> On 3 Nov 2016, at 08:17, Pyry Jahkola <pyry.jahk...@iki.fi> wrote:
> 
> As pleasing as it sounds*), the idea of type narrowing breaks down badly if:
> 
> – the binding is implicit (without explicit extra syntax involved) and
> – what is bound happens to be mutable.
> 
> An example being:
> 
>     // var message: String?
>     if message != nil { // magic turns 'message' into a non-optional 'String' 
> here
>       handleMessage(message)
>       message = nil // 'String' is not 'ExpressibleByNilLiteral'
>     }
> 
> What magic would we require to still allow access to the Optional interface 
> of 'message' in that block?

Type widening 😉

Basically if you try to assign a value to `message` that is not valid for the 
narrowed type, but is fine for a wider type then it can simply be widened again 
at that point. You could think of the variable's type as being a stack of 
types, each narrower than the last; if you hit a road-block with the current 
type, you can try rolling back (widening) until you find one that works, at 
which point this is the new narrowest type, or return an error as normal.
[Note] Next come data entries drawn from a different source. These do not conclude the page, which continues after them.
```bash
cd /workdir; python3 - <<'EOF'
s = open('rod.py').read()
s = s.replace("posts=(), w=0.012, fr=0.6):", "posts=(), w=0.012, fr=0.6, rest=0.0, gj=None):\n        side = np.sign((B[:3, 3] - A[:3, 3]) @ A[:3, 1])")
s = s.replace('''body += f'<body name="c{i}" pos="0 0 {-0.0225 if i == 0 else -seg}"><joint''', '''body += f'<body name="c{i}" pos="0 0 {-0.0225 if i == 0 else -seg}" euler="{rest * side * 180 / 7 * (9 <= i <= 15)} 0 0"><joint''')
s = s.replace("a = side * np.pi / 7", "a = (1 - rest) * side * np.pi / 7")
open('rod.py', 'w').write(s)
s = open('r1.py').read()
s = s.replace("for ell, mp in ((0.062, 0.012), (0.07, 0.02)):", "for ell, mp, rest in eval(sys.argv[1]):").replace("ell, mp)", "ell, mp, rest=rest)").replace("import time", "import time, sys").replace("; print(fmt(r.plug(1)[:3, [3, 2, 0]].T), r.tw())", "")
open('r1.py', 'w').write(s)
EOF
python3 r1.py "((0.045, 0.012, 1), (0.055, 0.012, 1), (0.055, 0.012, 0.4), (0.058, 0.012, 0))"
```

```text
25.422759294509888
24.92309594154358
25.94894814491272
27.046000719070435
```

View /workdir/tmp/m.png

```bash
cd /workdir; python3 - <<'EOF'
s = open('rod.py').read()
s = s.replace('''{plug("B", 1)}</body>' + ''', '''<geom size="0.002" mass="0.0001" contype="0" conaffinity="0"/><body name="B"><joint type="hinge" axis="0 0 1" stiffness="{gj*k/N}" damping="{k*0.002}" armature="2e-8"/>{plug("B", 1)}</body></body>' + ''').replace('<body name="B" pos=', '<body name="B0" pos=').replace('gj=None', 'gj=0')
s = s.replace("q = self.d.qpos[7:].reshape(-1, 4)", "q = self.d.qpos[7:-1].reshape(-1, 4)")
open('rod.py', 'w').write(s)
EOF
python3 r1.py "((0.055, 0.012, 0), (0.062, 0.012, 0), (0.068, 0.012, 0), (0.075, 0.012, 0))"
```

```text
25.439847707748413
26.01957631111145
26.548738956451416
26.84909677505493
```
In this specific example you may instead think of it as re-narrowing, as after 
that line message can only be `nil`. 

In fact in that example we can look at it like this:

        // message is Optional
        if message != nil { // Optional.some
                handleMessage(message) // Optional.some
                message = nil // Optional.none
        } // Optional.none

As both branches ended with the same type, the type of message afterwards is 
Optional.none from that point on; allowing unwrapping operations to become 
invalid (as they cannot possibly succeed) and other useful behaviours. If 
message wasn't set to nil within the if statement then it would return to being 
the wider Optional (as it's the narrowest type that both branches have in 
common).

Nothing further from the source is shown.